I asked someone from the Avionté Implementation Team to give me a few details of the recent river trip Avionté sent them on as a reward for all their hard work and the busy months ahead.  You may soon realize there is one thing everyone on the implementation team has in common…and I’m not referring to the joy of a smooth staffing software conversion or implementation.  There is also an omission of my suggested topics on team building, bonding, relaxation and rejuvenation…but I guess that all goes without saying.  Thank you to the entire implementation team for all your hard work and long hours! 

FYI- I took the liberty of bolding a few words. If you’re in a rush, skim the bolded words and you’ll get a pretty good idea of what this trip was all about.  

by Kevin Cunningham 

“Just sit right back and you’ll hear a tale, a tale of a fateful trip, that started from this tropic port aboard this tiny ship.” I was boarding the houseboat for Avionte’s implementation team river extravaganza, so I was a little concerned that the theme from “Gilligan’s Island” was stuck in the back of my head, and could not be silenced. Sure several of us had boating experience but this was a 50 ft houseboat on the Mississippi River which we had to cross lock and dam, and the crew seemed far more interested in swimming, diving and drinking, than in navigating. If the SS Minnow had set sail for 3 days not to return for years, what chance did the twelve of us have? 

The first night we travelled a distance of about 300 yards and then decide to take shelter in a cove. Going further up river with delays from the lock could have caused us to be on the river within the prescribed “one hour before sunset”, apparently a Bozo no-no. Doug at the helm, grounded the boat perfectly, we set our anchors, ate dinner and proceeded to play. I believe chicken, brats and burgers were on the menu the first night, things started to get a little fuzzy after we pulled out of port. Jim, our corporate trainer’s husband, cooked all the meals and did an outstanding job. Laura and Jim had done all the shopping and did a great job of estimating the food, and underestimating what lushes they were traveling with. Before the first day was over, we had to make an emergency call for more beer

The first rule we unknowingly broke was “no jumping off the upper deck“, but come on what did they expect, putting that thing up there that looked like a diving board. Because the slide on the back of the boat was obviously not enough, people began swimming across the pond to use the slip and slide that was resting on the opposite shore. So slipping, sliding and falling down went on till somewhere around 11 PM just in time for a some drinking games (Bizz Buzz and Tippy Cup). 
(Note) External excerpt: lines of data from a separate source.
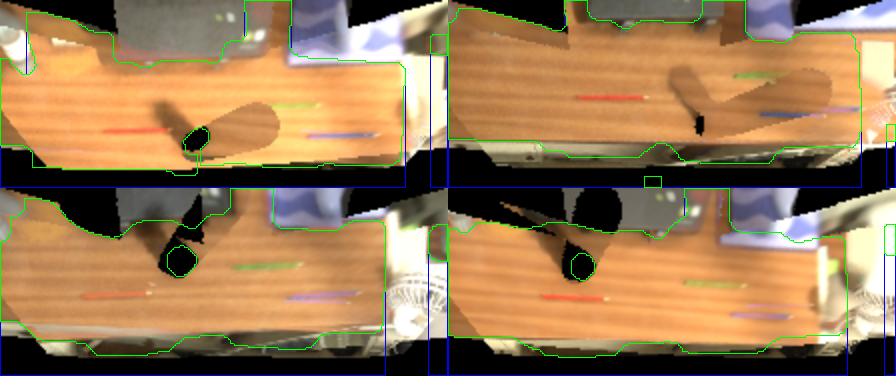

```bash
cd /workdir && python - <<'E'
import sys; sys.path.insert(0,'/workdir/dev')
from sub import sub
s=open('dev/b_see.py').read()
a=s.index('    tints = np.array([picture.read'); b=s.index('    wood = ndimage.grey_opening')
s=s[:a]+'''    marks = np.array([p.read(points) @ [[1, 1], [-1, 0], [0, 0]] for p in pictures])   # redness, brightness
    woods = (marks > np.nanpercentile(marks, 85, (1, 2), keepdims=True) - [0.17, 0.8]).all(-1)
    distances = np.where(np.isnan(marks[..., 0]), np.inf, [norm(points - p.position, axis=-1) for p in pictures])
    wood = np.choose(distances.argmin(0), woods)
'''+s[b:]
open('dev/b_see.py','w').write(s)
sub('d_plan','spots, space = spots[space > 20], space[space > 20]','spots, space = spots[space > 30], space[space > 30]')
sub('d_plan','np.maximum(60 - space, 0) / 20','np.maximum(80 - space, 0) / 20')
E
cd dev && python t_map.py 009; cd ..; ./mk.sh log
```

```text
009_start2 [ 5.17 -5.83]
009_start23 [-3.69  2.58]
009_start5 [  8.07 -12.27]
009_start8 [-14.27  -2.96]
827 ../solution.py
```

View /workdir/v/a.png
Most of the crew was out by 2 AM when the wind kicked up and started blowing cans and boxes all over the place. We scrambled to put them in the boat and then sat back to watch a wild electrical storm which surrounded us, and looked like fireworks. It was awesome! 

Second day has us steaming upstream after breakfast, Laura remarks that she heard what must have been a grizzly bear the night before with loud roaring sounds, more than likely due to Laura’s drinking too much. We met up with John and Brenda further upstream, they had brought with them, via John’s boat, necessary replenishments (more beer). We spent the day in the channel swimming and diving, and we had a blast. Later we pulled up on a beach where we had seen a volleyball net and joined in with the local natives playing volleyball. Near sunset has John and Brenda returning, and us settling down for a peaceful night’s sleep, not a chance. I think it was around 10 PM when someone decided it would be a good idea to race up the sand bank we were beached on. It was about 200 yards uphill at about a 65 degree angle.  About a half dozen or so started up, and fell down in various places on the hill. Sandeep and Scott decided to roll back down, a decision I think they still both regret. Sandeep spent the remainder of the night trying to get the sand out of his bathing suit. I wonder if that is how he got his name. 

Third day left us dropping off more of the crew, now there were only six of us left. We cruised back down to the cove where we spent the first night and relaxed. We waited overnight and returned the boat in the morning. 

So what did we learn from this experience? 

  • 12 motivated people can drink a lot of beer in a short time.
  • It is really not a good idea to have an uphill race in the sand after drinking all that beer.
  • Kevin can snore louder than a jet engine.
  • But by far the best discovery of the weekend was the name of Doug’s first pet, DC. “DC”, what does that stand for we all wondered? “Doug’s cat”. You have to love the simplicity.